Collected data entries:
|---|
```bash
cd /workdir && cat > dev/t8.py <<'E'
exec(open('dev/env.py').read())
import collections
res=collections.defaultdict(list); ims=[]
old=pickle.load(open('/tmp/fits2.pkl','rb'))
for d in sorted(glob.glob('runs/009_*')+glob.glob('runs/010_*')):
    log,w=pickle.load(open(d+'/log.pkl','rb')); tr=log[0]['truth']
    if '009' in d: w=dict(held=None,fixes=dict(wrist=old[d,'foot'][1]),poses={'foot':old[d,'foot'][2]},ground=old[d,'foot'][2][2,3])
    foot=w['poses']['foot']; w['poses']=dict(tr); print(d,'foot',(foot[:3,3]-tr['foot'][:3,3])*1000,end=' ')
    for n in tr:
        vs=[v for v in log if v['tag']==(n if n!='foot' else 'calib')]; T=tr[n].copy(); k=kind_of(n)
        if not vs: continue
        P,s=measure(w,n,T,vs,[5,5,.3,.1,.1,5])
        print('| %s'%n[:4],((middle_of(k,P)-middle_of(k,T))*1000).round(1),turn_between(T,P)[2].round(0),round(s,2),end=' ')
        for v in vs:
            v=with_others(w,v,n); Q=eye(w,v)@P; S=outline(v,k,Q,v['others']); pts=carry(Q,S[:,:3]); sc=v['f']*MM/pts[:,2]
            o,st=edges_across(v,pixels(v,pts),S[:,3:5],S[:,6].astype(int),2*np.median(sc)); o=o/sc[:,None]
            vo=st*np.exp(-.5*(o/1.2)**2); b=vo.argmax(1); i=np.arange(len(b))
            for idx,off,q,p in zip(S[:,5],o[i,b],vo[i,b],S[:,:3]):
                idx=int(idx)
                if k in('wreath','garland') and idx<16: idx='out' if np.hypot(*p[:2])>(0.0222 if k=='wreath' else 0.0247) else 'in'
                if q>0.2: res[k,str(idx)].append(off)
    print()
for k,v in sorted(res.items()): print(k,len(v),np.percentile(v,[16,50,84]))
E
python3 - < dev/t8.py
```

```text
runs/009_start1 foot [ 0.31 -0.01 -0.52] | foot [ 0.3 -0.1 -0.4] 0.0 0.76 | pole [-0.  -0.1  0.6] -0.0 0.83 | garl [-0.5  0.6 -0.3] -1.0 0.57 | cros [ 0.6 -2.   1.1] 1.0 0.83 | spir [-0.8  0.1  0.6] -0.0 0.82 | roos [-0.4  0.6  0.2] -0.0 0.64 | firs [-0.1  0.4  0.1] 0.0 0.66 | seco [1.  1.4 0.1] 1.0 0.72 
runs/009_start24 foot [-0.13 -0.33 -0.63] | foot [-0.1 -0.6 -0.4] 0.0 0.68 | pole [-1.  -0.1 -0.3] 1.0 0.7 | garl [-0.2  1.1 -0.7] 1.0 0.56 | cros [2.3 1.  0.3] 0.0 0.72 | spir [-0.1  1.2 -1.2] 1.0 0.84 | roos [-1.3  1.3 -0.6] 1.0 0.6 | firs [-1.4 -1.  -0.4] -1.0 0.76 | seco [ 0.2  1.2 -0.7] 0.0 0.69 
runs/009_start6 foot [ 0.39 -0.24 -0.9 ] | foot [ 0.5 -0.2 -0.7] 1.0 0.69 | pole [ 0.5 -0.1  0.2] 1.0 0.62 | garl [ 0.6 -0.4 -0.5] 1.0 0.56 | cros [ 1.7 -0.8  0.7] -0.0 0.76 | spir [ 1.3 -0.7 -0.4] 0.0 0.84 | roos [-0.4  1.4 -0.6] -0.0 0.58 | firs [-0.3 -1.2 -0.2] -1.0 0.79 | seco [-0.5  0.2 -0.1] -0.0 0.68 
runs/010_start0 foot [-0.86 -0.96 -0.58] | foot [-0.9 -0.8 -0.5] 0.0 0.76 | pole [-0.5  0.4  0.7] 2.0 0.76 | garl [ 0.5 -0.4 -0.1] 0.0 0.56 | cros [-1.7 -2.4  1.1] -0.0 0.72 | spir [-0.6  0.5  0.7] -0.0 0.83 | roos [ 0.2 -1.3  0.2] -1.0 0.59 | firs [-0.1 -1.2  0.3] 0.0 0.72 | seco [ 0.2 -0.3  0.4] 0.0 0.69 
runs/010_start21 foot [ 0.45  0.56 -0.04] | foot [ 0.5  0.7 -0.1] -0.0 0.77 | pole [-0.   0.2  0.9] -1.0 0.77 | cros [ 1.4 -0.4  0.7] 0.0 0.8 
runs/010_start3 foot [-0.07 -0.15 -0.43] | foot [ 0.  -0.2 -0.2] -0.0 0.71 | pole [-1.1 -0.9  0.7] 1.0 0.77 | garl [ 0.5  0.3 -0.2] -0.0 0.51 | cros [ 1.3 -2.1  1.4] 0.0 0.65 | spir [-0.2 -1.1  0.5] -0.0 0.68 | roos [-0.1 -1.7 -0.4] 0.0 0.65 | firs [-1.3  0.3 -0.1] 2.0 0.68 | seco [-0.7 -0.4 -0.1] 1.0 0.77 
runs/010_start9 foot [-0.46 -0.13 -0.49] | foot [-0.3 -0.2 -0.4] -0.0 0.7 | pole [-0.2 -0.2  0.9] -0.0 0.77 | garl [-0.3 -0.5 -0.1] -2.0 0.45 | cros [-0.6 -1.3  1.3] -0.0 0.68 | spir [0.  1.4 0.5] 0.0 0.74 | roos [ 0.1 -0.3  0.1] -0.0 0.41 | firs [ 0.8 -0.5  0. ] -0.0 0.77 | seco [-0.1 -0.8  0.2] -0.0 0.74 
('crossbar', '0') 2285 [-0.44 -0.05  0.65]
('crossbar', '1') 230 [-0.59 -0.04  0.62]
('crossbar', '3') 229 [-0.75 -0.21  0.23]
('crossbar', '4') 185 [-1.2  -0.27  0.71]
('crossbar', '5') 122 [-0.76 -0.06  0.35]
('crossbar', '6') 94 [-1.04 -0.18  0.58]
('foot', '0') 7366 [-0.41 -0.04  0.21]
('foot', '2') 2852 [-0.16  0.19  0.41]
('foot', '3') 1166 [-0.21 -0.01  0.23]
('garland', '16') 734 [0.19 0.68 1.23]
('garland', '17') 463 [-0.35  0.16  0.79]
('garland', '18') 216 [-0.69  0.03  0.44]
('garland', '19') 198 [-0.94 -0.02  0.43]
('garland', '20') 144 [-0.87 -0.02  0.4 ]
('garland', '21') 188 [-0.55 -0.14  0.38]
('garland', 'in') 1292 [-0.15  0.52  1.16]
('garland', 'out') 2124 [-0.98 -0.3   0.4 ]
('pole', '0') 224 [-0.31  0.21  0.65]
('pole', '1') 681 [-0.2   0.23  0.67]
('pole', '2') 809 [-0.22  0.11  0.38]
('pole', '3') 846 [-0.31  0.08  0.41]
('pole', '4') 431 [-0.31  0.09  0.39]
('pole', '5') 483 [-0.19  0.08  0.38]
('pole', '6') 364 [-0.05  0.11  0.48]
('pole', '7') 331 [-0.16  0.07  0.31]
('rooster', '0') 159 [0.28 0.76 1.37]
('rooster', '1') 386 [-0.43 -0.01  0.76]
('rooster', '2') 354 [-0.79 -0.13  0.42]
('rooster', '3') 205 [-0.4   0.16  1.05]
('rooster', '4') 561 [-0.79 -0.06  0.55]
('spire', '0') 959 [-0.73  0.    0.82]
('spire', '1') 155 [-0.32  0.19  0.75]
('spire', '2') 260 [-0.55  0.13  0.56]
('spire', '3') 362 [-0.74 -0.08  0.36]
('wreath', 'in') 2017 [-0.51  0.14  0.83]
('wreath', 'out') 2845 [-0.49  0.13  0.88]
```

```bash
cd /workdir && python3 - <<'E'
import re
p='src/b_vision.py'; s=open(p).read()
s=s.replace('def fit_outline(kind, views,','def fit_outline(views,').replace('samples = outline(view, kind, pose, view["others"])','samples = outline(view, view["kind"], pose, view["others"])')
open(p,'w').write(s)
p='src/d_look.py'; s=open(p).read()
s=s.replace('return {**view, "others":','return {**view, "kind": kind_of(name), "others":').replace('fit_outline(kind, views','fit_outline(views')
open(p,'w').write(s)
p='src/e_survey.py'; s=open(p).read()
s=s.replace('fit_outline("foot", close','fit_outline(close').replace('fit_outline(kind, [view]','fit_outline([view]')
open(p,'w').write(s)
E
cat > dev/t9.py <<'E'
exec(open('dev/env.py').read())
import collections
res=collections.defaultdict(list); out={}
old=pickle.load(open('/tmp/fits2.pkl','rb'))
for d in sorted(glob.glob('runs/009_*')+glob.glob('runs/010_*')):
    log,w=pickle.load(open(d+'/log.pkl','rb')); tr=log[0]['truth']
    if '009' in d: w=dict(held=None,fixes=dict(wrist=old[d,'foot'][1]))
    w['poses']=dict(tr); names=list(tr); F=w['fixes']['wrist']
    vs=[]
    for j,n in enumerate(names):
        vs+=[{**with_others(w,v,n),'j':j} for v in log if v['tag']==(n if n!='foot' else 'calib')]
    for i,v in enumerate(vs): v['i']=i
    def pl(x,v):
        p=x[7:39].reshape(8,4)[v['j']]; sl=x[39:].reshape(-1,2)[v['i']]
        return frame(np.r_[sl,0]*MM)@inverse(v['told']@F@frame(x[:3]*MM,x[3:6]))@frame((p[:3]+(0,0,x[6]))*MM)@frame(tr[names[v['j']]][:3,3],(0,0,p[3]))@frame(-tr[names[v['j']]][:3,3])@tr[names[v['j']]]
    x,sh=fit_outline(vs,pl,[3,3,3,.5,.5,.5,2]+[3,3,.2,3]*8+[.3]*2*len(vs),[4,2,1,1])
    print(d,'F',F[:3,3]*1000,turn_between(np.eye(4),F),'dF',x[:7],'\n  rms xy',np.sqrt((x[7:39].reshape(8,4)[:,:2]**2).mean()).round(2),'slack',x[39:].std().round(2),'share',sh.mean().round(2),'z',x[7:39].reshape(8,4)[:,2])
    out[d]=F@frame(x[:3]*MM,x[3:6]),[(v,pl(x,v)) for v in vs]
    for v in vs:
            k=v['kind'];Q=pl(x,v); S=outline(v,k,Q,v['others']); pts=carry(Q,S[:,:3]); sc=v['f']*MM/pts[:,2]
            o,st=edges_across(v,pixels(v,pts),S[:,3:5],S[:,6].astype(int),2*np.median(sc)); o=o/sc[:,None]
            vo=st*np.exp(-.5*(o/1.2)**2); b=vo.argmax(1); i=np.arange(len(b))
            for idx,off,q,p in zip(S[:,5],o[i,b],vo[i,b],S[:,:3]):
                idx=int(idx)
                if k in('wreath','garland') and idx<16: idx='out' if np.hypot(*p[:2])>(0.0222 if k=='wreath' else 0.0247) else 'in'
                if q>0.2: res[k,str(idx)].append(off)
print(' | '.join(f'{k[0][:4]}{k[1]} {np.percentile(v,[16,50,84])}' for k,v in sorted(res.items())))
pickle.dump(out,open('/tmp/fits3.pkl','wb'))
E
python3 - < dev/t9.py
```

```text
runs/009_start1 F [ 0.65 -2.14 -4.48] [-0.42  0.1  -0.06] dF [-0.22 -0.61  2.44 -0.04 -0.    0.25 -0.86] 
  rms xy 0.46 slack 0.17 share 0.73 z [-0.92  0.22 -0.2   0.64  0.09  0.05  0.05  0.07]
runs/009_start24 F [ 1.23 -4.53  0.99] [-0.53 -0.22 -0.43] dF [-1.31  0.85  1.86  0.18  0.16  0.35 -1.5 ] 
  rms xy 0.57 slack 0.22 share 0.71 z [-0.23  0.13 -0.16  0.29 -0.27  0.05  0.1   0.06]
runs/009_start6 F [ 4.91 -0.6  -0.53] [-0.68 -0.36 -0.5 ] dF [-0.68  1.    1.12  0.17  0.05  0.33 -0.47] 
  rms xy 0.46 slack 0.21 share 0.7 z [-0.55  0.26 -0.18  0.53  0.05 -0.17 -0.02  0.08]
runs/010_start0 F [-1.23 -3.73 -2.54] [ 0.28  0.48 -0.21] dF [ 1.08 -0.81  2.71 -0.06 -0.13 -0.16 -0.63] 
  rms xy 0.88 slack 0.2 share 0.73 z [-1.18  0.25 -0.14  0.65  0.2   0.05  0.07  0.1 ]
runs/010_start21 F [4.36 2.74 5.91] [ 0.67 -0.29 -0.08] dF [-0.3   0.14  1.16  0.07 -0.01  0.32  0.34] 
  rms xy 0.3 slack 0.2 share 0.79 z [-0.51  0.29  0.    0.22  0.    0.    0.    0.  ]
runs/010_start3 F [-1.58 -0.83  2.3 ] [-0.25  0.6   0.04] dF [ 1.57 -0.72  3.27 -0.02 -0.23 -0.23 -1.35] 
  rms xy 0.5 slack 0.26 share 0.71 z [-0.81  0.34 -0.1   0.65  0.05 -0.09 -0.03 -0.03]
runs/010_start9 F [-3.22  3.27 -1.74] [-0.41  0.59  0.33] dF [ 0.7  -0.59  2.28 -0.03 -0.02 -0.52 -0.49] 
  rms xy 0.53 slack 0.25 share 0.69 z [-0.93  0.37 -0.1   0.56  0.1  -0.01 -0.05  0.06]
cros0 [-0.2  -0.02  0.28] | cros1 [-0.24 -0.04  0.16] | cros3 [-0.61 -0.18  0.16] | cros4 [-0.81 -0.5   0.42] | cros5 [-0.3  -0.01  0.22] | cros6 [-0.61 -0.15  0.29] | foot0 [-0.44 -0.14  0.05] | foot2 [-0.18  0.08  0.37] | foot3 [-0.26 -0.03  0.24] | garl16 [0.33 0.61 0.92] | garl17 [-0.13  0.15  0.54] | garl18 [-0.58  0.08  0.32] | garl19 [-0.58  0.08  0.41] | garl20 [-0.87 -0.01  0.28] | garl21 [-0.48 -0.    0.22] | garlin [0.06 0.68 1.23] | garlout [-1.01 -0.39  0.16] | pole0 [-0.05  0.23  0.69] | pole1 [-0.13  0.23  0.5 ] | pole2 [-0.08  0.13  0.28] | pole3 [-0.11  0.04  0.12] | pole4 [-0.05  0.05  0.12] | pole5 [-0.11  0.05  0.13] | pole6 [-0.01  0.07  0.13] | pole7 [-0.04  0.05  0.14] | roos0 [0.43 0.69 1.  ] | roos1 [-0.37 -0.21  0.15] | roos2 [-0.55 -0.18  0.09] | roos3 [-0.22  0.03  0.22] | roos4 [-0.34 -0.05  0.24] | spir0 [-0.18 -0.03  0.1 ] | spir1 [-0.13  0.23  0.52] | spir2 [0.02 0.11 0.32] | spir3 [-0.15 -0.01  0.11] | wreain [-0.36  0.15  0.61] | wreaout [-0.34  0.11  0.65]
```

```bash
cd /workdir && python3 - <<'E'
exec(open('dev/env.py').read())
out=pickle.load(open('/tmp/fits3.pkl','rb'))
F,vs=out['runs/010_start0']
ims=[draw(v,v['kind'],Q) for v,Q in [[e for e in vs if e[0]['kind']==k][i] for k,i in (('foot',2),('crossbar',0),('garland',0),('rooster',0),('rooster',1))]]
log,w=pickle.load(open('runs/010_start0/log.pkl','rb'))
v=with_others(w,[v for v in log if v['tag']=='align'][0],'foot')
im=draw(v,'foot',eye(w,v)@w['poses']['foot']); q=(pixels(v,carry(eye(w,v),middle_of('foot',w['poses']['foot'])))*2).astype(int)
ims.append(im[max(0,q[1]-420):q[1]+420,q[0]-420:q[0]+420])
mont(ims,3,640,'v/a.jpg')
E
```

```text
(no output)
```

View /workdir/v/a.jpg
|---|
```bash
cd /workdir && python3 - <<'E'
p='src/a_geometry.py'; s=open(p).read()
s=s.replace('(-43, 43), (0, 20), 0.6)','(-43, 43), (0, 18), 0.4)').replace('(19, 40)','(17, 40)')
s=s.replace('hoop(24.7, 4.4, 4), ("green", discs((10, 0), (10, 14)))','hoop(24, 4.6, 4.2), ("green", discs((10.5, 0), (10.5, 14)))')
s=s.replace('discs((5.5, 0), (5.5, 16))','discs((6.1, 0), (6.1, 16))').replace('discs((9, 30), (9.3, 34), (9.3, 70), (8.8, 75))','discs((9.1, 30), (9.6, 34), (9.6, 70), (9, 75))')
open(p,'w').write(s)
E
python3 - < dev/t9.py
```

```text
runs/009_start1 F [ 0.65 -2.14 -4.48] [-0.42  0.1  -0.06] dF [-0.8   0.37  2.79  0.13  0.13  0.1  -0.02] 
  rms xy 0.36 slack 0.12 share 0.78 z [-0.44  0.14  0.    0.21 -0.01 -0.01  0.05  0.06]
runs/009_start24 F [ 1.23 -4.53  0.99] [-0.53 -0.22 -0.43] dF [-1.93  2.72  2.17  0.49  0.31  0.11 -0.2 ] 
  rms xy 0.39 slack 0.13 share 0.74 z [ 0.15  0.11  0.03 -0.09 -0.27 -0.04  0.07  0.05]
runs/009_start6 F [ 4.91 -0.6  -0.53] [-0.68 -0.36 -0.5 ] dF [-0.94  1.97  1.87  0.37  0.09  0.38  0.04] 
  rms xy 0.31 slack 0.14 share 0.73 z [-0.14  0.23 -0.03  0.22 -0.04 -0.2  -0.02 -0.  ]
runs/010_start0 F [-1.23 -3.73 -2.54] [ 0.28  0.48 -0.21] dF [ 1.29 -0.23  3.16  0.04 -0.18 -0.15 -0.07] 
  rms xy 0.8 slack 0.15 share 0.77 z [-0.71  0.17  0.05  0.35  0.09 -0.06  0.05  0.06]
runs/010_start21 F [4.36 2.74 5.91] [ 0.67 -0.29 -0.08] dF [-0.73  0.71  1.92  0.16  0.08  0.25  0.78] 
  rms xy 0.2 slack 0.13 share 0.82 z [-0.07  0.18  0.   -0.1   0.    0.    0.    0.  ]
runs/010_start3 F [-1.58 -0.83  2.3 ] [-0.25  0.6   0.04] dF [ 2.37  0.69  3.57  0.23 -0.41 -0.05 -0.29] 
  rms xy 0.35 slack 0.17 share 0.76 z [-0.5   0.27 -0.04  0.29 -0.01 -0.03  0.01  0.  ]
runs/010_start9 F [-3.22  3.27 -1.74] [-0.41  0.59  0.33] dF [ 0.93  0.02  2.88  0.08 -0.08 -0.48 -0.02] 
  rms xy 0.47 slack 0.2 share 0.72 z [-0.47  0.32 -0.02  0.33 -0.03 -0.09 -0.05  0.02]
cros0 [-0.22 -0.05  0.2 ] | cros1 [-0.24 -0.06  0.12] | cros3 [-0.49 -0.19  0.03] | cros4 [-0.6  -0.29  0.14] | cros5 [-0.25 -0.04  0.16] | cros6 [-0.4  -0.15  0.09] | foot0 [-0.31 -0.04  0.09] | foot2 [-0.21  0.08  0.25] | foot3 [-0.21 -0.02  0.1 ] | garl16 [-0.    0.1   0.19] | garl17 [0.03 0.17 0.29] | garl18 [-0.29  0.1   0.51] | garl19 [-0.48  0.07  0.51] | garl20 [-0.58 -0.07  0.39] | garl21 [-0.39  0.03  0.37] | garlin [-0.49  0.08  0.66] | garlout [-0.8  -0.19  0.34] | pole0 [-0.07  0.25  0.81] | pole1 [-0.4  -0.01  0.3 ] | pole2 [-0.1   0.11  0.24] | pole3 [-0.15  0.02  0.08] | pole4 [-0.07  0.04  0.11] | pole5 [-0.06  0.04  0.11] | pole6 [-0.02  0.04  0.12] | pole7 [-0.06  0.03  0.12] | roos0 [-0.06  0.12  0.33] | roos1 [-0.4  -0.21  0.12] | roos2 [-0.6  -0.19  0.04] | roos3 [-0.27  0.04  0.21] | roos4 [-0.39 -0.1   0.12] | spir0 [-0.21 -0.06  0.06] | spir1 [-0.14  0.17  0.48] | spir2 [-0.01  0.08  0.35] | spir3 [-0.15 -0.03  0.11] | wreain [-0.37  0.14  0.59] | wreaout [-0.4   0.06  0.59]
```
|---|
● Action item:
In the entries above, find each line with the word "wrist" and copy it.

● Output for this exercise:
    if '009' in d: w=dict(held=None,fixes=dict(wrist=old[d,'foot'][1]),poses={'foot':old[d,'foot'][2]},ground=old[d,'foot'][2][2,3])
    if '009' in d: w=dict(held=None,fixes=dict(wrist=old[d,'foot'][1]))
    w['poses']=dict(tr); names=list(tr); F=w['fixes']['wrist']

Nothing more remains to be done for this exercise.